Alcohol Support and Reduction

Realising you have a problem with alcohol is the first big step to getting help.

You may need alcohol support and reduction tips if:

  • You often feel the need to have a drink
  • You get into trouble because of your drinking
  • Other people warn you about how much you’re drinking
  • You think your drinking is causing you problems

A good place to start is with your GP. Try to be accurate and honest about how much you drink and any problems it may be causing you.

If you have become dependent on alcohol, you will have found it difficult to fully control your drinking in some way, so you’ll probably need some help either to cut down and control your drinking or stop completely and a plan to help you going forward.

Your GP will discuss the different options available to you, including signposting you to local community alcohol services. You can also ask about any free local support groups and alcohol counselling should you need it.

If you have become physically dependent and need to stop drinking completely, stopping overnight could be harmful. You should get advice and ask about any medications you may need to do this safely.

Withdrawal symptoms that suggest you may need medicine to help you stop drinking include:

  • Anxiety after waking
  • Sweating and tremors
  • Nausea or retching in the morning
  • Vomiting
  • Hallucinations
  • Seizures or fits

Staying healthy and in control

Cutting down or stopping drinking is usually just the beginning, and most people will need some degree of help or a long-term plan to stay in control or completely alcohol-free.

Getting the right support can be crucial to maintaining control in the future. Simply relying on family, friends or carers for this often is not enough, so ask your GP or alcohol service about what longer-term support is available in your area.

Self-help or mutual aid groups (groups such as AA or SMART Recovery groups) are accessible in most areas.

Useful contacts for alcohol problems

  • Drinkline is the national alcohol helpline. If you’re worried about your own or someone else’s drinking, you can call this free helpline in complete confidence. Call 0300 123 1110 (Weekdays 9 a.m. to 8 p.m. Weekends 11 a.m. to 4 p.m.).
  • Alcoholics Anonymous (AA) is a free self-help group. Its 12-step programme involves getting sober with the help of regular support groups.
  • Al-Anon Family Groups offers support and understanding to the families and friends of problem drinkers, whether they’re still drinking or not. Alateen is part of Al-Anon and can be attended by 12- to 17-year-olds who are affected by another person’s drinking, usually a parent.
  • We Are With You is a UK-wide treatment agency that helps individuals, families, and communities manage the effects of drug and alcohol misuse.
  • Adfam is a national charity working with families affected by drugs and alcohol.
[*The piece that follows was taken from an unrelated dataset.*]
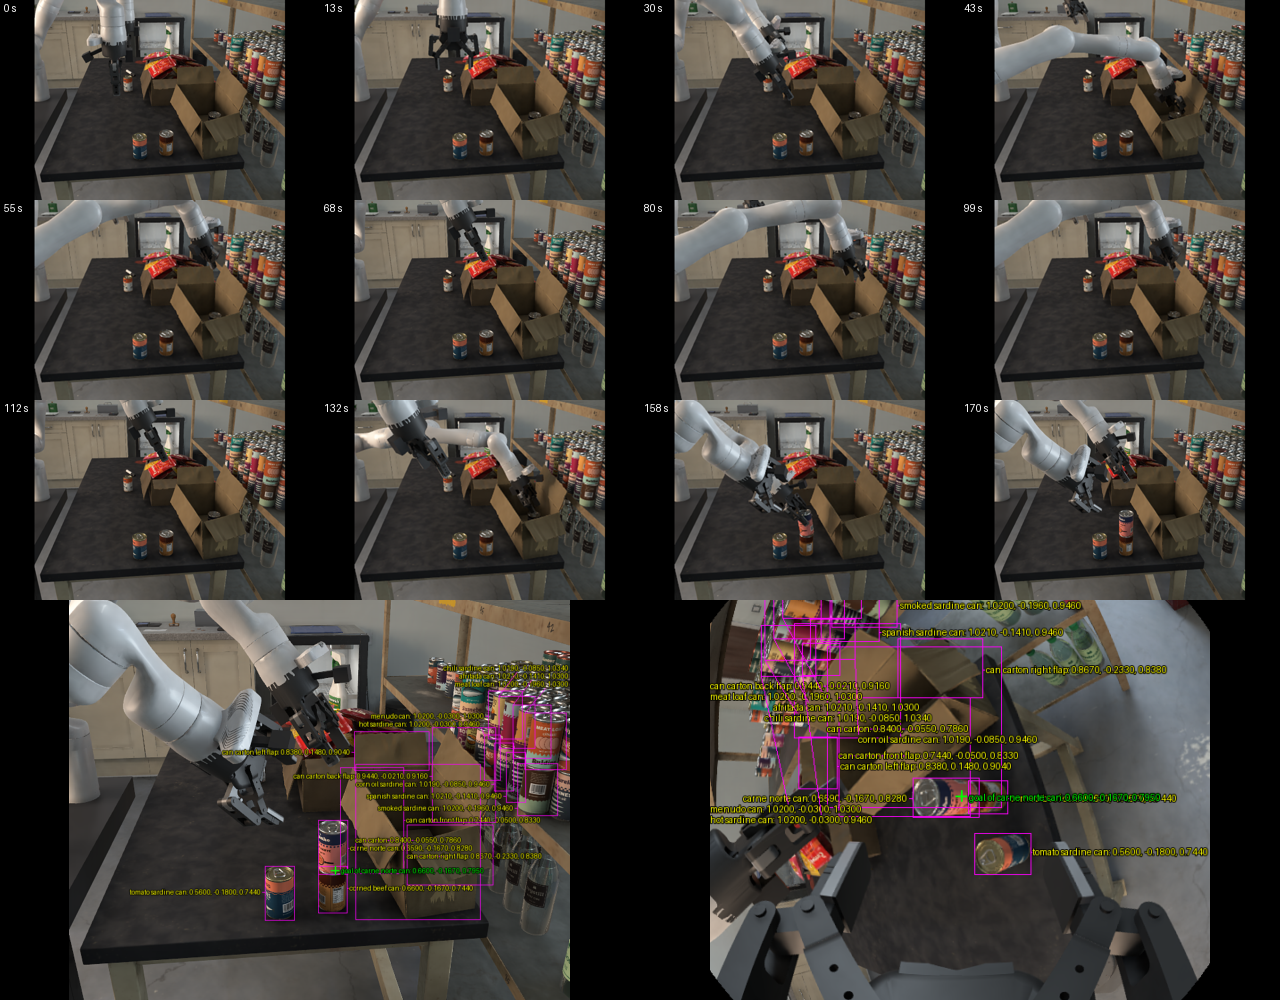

Adfam operates an online message board and a database of local support groups.
  • The National Association for Children of Alcoholics (Nacoa) provides a free, confidential telephone and email helpline for children of alcohol-dependent parents and others concerned about their welfare. Call 0800 358 3456 for the Nacoa helpline.
  • SMART Recovery groups help people decide whether they have a problem, build up their motivation to change, and offer a set of proven tools and techniques to support recovery.

Tips for cutting down on alcohol:

If you regularly drink more than 14 units of alcohol a week, try these simple tips to help you cut down:

  • Make a plan
  • Before you start drinking, set a limit on how much you’re going to drink
  • Set a budget
  • Only take a fixed amount of money to spend on alcohol
  • Let them know
  • Get support from family and friends and let them know you’re trying to cut down your alcohol intake
  • Take it a day at a time
  • Cut back a little each day. That way, every day you do is a success
  • You can still enjoy a drink but go for smaller sizes. Try bottled beer instead of pints, or a small glass of wine instead of a large one
  • Cut down the alcohol by swapping strong beers or wines for ones with a lower strength (ABV in %). You’ll find this information on the bottle
  • Stay hydrated. Have a glass of water before you have alcohol and alternate alcoholic drinks with water or other non-alcoholic drinks
  • Have several drink-free days each week.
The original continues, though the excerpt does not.